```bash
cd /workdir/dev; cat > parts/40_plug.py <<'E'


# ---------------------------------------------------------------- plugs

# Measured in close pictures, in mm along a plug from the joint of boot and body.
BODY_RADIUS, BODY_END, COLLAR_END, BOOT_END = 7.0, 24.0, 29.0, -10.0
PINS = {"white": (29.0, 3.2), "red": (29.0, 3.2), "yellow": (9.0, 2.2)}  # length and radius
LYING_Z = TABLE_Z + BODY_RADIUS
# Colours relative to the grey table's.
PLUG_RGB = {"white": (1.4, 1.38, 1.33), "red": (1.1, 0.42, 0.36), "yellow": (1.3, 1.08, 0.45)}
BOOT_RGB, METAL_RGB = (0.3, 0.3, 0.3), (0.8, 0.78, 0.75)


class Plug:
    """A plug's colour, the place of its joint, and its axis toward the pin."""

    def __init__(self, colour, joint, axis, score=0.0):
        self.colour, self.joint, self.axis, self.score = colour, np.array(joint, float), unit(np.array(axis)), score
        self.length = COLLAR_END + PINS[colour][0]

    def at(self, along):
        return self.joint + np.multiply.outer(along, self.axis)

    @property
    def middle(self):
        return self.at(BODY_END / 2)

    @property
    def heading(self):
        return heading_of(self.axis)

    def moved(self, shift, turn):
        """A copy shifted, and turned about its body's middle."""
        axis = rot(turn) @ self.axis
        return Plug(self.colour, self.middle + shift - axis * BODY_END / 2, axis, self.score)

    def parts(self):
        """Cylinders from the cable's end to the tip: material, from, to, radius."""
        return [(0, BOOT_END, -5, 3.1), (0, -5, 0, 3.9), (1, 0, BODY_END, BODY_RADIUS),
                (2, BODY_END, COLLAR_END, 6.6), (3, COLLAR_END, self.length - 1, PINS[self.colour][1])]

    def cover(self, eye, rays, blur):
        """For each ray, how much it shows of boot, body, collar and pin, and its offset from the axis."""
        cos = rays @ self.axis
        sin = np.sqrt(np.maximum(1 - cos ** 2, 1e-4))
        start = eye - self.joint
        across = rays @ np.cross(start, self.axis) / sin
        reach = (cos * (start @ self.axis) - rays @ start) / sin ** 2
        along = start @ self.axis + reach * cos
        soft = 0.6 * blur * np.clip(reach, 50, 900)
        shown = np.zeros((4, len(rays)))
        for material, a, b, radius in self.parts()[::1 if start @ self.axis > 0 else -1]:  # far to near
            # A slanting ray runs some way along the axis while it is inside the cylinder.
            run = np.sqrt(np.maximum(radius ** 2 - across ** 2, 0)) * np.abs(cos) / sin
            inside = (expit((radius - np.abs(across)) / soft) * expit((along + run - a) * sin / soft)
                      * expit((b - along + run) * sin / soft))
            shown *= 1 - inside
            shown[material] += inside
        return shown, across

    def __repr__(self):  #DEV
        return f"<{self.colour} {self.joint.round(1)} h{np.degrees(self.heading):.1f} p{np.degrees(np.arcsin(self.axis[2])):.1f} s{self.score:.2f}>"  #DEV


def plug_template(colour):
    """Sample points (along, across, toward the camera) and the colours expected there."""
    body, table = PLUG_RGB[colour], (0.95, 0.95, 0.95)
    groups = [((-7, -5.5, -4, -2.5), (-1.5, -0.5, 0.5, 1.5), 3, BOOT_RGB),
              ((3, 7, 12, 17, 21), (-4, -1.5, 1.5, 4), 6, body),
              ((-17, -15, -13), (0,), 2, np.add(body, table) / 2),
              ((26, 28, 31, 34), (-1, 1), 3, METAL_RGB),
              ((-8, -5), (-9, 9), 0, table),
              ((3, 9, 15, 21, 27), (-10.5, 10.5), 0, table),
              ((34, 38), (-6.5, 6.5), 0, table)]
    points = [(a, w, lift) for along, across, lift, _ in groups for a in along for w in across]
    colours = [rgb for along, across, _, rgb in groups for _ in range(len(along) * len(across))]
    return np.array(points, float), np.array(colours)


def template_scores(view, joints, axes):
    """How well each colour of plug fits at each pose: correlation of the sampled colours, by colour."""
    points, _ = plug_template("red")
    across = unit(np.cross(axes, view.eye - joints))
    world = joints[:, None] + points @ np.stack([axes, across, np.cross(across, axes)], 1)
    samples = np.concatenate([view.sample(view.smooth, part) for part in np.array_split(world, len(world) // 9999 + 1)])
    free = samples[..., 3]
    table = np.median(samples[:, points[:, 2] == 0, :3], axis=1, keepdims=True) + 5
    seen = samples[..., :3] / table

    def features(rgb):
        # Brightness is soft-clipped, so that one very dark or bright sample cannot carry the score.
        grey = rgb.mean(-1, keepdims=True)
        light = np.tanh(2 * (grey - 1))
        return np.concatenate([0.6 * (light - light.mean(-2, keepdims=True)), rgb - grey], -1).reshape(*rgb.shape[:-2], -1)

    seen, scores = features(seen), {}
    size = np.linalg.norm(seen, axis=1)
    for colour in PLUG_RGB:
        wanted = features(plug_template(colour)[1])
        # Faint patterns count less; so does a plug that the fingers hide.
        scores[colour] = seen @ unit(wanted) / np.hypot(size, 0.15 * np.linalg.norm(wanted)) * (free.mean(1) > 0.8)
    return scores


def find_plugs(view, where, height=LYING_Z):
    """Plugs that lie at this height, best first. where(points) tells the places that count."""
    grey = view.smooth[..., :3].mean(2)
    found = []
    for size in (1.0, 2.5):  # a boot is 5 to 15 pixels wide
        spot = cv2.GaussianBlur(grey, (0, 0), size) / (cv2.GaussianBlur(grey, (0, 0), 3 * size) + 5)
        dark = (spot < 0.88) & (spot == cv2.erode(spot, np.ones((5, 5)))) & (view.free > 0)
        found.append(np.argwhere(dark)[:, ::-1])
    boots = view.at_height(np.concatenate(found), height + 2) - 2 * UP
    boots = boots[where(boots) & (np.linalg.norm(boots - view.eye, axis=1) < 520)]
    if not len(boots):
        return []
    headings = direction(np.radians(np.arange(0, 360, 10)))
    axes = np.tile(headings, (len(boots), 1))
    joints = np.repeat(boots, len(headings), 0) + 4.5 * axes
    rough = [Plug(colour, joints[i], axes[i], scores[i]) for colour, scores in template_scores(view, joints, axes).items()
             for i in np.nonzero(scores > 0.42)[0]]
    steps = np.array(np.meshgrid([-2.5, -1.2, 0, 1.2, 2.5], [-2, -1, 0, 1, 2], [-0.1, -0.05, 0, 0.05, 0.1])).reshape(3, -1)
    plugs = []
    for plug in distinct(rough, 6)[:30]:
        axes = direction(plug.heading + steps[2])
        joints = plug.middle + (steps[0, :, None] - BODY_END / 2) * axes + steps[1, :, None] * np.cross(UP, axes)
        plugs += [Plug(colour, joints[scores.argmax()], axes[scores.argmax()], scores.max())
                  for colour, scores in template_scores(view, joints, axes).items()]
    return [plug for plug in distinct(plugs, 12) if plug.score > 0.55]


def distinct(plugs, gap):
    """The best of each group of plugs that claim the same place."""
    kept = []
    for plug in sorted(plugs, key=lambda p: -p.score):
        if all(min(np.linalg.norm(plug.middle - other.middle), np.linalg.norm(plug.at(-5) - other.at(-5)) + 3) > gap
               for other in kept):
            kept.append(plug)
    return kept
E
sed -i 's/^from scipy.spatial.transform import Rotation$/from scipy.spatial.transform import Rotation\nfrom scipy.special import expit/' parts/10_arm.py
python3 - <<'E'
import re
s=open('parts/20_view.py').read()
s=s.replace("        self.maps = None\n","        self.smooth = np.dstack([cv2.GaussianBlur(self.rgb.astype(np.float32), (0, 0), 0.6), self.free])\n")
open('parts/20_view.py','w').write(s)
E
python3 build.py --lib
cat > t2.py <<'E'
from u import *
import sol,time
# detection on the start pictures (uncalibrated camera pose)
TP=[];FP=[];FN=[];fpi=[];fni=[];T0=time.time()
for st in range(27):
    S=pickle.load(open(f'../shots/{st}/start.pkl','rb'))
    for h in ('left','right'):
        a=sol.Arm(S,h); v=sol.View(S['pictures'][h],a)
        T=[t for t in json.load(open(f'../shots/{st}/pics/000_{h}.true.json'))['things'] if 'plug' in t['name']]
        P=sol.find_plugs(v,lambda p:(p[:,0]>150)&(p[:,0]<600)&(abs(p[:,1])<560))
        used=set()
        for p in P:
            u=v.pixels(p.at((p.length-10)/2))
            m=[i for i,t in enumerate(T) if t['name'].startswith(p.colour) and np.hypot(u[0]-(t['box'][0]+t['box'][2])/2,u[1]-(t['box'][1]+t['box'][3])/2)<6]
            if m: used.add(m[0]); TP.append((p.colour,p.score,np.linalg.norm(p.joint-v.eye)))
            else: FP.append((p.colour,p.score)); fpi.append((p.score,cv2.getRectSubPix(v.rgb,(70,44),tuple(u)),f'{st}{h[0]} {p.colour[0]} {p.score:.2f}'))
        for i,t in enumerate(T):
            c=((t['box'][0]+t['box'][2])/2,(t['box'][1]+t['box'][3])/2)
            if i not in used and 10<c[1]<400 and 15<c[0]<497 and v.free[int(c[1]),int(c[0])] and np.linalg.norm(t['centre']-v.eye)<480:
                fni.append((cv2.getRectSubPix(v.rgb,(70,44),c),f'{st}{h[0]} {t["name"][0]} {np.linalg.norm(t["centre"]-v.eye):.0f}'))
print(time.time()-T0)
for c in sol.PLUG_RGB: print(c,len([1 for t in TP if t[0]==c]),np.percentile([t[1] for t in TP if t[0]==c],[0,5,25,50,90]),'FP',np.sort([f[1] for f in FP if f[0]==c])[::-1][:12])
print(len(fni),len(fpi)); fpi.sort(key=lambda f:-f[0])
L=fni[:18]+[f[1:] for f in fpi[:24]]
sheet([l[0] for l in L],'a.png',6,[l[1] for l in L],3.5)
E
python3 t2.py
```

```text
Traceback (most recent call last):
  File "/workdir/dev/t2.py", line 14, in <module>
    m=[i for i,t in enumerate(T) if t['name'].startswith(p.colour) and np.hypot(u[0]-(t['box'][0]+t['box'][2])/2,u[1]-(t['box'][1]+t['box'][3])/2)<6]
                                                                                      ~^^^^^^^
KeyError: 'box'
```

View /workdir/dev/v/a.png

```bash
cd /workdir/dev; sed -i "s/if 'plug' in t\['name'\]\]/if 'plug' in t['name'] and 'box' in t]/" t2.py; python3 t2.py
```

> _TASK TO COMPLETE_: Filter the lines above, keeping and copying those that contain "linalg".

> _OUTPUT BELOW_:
    size = np.linalg.norm(seen, axis=1)
        scores[colour] = seen @ unit(wanted) / np.hypot(size, 0.15 * np.linalg.norm(wanted)) * (free.mean(1) > 0.8)
    boots = boots[where(boots) & (np.linalg.norm(boots - view.eye, axis=1) < 520)]
        if all(min(np.linalg.norm(plug.middle - other.middle), np.linalg.norm(plug.at(-5) - other.at(-5)) + 3) > gap
            if m: used.add(m[0]); TP.append((p.colour,p.score,np.linalg.norm(p.joint-v.eye)))
            if i not in used and 10<c[1]<400 and 15<c[0]<497 and v.free[int(c[1]),int(c[0])] and np.linalg.norm(t['centre']-v.eye)<480:
                fni.append((cv2.getRectSubPix(v.rgb,(70,44),c),f'{st}{h[0]} {t["name"][0]} {np.linalg.norm(t["centre"]-v.eye):.0f}'))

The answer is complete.